The best-known example of Middle English is the opening of Geoffrey Chaucer's The Canterbury Tales:

Whan that Aprill, with his shoures soote
The droghte of March hath perced to the roote
And bathed every veyne in swich licour,
Of which vertu engendred is the flour;
Whan Zephirus eek with his sweete breeth
Inspired hath in every holt and heeth
The tendre croppes, and the yonge sonne
Hath in the Ram his halfe cours yronne,
And smale foweles maken melodye,
That slepen al the nyght with open eye-
(So priketh hem Nature in hir corages);
Thanne longen folk to goon on pilgrimages
And palmeres for to seken straunge strondes
To ferne halwes, kowthe in sondry londes;
And specially from every shires ende
Of Engelond, to Caunterbury they wende,
The hooly blisful martir for to seke
That hem hath holpen, whan that they were seeke.

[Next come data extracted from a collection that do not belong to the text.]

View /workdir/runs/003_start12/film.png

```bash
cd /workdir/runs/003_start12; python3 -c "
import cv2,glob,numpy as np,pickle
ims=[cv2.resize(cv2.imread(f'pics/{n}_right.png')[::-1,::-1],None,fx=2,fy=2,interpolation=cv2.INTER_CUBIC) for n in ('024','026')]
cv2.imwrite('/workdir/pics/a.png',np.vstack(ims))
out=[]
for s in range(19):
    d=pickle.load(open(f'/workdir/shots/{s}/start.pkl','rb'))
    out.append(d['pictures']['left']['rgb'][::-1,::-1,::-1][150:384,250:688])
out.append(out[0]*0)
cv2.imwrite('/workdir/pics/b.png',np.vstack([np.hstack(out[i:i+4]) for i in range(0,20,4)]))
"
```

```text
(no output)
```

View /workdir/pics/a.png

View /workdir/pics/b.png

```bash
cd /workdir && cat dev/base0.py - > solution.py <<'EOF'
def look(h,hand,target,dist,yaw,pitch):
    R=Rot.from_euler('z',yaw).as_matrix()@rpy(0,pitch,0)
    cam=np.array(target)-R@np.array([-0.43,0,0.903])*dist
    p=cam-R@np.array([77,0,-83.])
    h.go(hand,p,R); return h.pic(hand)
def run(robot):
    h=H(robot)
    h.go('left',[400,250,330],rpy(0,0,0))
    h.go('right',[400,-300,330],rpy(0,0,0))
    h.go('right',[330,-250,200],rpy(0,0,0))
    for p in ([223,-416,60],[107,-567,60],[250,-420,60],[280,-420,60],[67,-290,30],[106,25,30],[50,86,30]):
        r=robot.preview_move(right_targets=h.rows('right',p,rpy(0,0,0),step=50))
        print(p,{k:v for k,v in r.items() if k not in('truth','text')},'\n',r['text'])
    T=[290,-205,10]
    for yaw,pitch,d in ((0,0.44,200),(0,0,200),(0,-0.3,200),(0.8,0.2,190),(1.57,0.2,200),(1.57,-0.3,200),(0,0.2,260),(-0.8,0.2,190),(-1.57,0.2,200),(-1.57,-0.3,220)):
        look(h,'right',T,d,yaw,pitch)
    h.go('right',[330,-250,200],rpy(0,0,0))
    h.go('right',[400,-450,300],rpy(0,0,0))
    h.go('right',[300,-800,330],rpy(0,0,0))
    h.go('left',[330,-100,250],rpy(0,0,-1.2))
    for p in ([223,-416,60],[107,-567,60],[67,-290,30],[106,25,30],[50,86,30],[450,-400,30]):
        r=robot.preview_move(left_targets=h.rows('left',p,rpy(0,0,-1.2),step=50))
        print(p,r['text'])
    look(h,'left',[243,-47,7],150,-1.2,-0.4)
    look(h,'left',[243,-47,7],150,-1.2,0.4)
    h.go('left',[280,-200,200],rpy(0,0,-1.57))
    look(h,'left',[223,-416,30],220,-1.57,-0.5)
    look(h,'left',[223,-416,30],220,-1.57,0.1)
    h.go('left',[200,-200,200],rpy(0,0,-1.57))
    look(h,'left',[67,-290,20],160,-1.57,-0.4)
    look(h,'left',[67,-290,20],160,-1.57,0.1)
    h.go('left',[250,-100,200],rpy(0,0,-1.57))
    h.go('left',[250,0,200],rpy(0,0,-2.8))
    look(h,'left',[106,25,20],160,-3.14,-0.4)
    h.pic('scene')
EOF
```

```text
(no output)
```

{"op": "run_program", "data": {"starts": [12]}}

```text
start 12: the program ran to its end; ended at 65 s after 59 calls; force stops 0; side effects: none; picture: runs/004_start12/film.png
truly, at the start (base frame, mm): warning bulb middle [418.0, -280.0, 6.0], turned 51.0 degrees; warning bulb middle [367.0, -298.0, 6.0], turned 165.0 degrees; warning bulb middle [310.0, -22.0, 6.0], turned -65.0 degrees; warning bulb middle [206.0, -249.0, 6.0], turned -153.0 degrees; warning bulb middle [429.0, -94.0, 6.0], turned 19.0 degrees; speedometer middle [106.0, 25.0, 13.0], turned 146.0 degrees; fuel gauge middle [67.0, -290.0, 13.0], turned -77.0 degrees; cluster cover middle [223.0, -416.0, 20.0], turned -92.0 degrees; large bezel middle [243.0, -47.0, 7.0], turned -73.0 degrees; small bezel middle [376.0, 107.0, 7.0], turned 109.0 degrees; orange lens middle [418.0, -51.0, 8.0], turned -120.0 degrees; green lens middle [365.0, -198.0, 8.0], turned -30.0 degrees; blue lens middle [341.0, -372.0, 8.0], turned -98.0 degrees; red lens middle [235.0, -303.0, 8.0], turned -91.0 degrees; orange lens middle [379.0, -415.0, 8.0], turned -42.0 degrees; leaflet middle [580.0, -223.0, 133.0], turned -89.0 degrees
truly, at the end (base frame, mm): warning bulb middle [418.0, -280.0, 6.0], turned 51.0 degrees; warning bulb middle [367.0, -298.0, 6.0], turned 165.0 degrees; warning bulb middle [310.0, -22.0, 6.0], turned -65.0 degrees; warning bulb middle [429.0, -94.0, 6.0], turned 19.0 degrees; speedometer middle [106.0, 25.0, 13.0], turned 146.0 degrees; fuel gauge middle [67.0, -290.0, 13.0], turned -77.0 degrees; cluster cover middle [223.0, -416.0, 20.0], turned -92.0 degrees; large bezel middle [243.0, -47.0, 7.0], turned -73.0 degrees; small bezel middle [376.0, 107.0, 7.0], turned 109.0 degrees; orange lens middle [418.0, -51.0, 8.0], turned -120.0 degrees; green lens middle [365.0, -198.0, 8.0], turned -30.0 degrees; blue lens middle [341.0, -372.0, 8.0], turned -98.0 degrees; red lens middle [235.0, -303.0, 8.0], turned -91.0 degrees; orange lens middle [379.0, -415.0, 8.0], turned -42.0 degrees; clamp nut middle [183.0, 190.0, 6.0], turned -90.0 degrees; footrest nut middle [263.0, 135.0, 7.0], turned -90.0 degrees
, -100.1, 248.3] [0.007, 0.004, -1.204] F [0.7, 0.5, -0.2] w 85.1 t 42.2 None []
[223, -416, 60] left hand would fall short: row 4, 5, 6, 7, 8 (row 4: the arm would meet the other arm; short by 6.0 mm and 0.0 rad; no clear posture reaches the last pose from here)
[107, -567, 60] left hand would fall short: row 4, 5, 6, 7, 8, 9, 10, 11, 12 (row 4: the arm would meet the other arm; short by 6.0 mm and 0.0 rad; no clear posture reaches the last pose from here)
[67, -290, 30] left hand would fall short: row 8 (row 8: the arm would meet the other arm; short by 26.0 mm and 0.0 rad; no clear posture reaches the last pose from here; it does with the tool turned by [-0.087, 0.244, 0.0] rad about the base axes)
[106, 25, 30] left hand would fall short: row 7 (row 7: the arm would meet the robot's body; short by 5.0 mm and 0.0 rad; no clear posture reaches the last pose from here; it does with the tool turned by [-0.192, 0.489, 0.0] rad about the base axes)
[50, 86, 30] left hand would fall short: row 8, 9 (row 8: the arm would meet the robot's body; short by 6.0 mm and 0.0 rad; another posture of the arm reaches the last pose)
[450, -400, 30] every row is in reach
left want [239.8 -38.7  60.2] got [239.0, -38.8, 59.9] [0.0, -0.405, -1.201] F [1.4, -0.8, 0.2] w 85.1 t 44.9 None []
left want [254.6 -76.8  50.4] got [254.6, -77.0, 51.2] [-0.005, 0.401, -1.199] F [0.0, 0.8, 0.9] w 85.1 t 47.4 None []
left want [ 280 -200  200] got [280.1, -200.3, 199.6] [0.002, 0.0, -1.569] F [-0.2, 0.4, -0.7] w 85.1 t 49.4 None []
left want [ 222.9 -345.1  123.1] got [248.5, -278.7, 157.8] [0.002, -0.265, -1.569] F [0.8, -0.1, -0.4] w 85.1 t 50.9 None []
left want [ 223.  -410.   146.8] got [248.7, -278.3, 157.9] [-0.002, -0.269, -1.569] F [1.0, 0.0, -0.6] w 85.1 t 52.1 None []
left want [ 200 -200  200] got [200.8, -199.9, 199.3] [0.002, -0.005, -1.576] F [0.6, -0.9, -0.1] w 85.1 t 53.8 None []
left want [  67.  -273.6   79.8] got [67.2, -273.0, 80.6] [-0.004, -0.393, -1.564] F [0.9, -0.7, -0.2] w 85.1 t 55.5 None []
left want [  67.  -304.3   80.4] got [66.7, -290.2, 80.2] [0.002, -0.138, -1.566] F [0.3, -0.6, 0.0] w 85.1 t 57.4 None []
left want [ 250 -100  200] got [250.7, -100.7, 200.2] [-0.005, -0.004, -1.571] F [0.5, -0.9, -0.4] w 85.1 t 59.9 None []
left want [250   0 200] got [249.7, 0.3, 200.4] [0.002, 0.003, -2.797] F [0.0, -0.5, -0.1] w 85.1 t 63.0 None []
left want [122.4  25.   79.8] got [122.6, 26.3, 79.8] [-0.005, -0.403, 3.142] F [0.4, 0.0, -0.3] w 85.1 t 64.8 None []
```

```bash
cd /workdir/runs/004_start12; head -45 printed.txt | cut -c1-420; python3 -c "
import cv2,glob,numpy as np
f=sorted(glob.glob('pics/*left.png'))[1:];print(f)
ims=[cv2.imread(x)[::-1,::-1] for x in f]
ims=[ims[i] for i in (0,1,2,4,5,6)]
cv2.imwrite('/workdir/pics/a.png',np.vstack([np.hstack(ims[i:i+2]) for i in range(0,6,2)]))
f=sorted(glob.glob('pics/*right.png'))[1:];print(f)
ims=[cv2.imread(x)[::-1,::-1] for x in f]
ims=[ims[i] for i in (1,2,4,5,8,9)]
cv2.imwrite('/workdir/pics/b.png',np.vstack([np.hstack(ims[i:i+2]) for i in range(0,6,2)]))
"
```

Rough prose translation: When April's sweet showers have pierced the droughts of March to the root and bathed every vein in the liquor by which force flowers are brought forth; also, when Zephirus [the Spring wind] with his sweet breath has inspired the tender crops in every holt [small woods] and heath, and the young sun has run half its course in the Ram [the constellation Aries], and small fowls, which sleep all night with open eyes, make melody (as Nature spurs them in their hearts); then folk long to go on pilgrimages and palmers [pilgrims who have visited the Holy Land] to seek foreign shores for distant shrines, well known in many lands; and especially, from the ends of every shire [county] of England they wend their way to Canterbury to seek the holy blessed martyr [Saint Thomas Becket] who helped them when they were sick.